Asked to respond to complaints about its cutbacks in Sherbrooke and Guysborough and the characterization of these as “an attack on the poor and children,” Emery replied in an email:

“We’re encouraged to hear that people care about library service and would like to see the service restored. We hope that concerned individuals will speak with their councillors to support increased municipal funding for library service. We encourage anyone in need of books or other library materials, regardless of their age or socioeconomic situation, to call our toll-free number 1-855-787-7323 for assistance. We want to help as many people as we can despite this difficult funding situation.”
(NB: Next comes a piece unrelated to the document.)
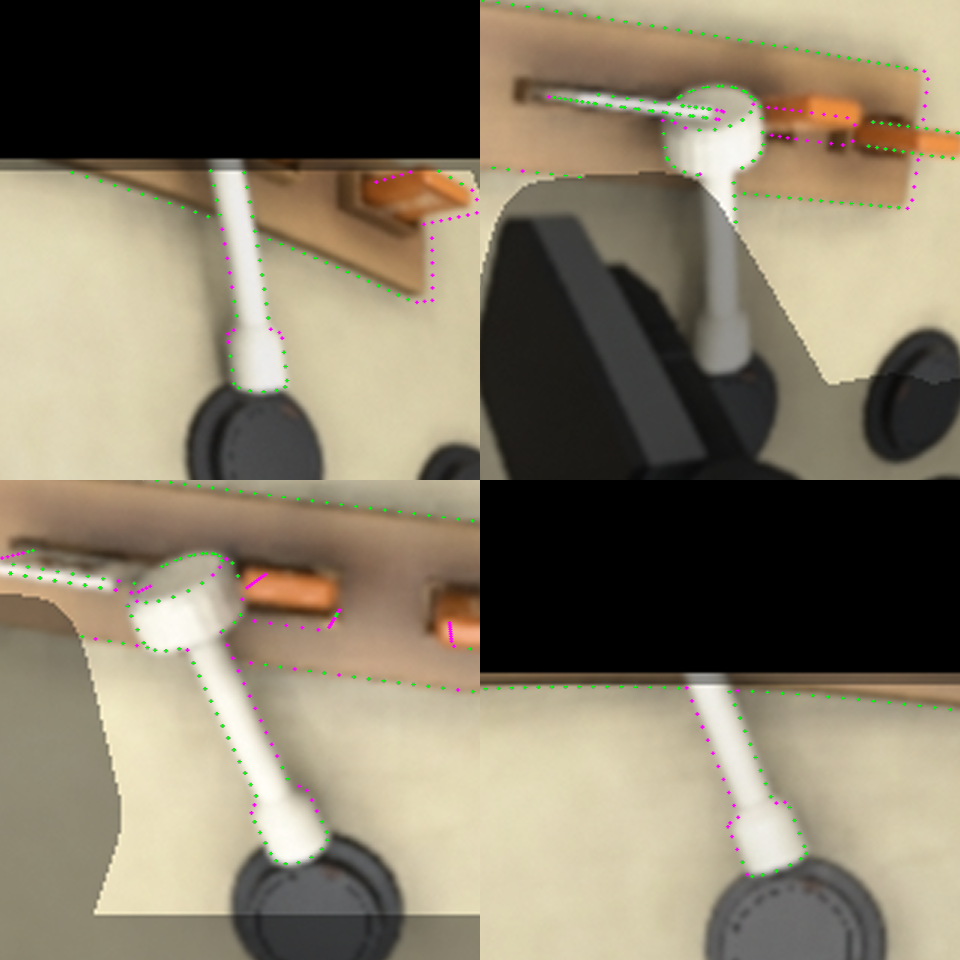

She added: “The impact of our funding alignment is also complicated by the pandemic conditions. We’re required to maintain social distancing, quarantine returned materials, and maintain a capacity of four people, including staff, at the Sherbrooke Library. These public health restrictions mean that we’re unable to offer programming or allow the community to gather in the small space at the Sherbrooke Library for the foreseeable future. This is an added frustration. All we can do is continue to share information with the public and encourage them to support a municipal increase in library funding.”

ECRL operates nine branches in eastern mainland Nova Scotia and Cape Breton under the terms of the Nova Scotia Libraries Act. Its board includes members from six municipalities: Town of Mulgrave; the Municipality of the District of Guysborough, the Municipality of the District of St. Mary’s, the Town of Port Hawkesbury, Inverness County, and Richmond County. Roughly 80 per cent of its annual $1.2 spending budget comes from the Nova Scotia Department of Communities, Culture and Heritage. About 18 per cent per cent comes from the participating municipalities. The balance stems from other funding-raising activities.